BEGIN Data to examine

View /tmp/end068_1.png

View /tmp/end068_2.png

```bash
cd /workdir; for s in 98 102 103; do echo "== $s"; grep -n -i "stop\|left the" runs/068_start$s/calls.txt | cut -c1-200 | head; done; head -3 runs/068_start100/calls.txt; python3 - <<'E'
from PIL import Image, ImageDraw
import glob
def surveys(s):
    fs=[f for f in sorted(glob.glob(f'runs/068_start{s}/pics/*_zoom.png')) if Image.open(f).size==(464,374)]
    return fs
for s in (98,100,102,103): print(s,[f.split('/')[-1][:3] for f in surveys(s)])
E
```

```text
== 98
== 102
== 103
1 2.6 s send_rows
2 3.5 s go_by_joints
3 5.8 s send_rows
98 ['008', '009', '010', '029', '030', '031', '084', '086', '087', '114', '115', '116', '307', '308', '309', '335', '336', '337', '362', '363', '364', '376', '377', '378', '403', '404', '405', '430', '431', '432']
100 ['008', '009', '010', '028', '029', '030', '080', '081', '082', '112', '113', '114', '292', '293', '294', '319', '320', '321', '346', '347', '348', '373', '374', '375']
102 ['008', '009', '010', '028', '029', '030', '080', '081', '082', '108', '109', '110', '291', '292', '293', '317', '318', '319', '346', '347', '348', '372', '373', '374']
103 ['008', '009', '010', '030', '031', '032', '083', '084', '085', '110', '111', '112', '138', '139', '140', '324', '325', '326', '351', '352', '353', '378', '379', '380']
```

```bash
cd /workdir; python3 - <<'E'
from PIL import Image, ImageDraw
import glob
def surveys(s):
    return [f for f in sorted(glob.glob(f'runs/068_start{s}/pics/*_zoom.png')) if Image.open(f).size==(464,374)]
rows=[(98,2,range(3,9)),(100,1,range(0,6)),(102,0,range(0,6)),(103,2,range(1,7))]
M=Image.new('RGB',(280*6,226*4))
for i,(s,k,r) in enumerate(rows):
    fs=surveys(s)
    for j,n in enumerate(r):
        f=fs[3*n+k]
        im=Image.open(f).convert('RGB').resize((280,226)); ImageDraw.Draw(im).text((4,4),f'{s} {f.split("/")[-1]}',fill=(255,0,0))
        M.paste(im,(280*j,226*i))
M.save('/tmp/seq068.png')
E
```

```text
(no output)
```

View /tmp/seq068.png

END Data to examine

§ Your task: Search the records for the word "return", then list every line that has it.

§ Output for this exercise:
    return fs
    return [f for f in sorted(glob.glob(f'runs/068_start{s}/pics/*_zoom.png')) if Image.open(f).size==(464,374)]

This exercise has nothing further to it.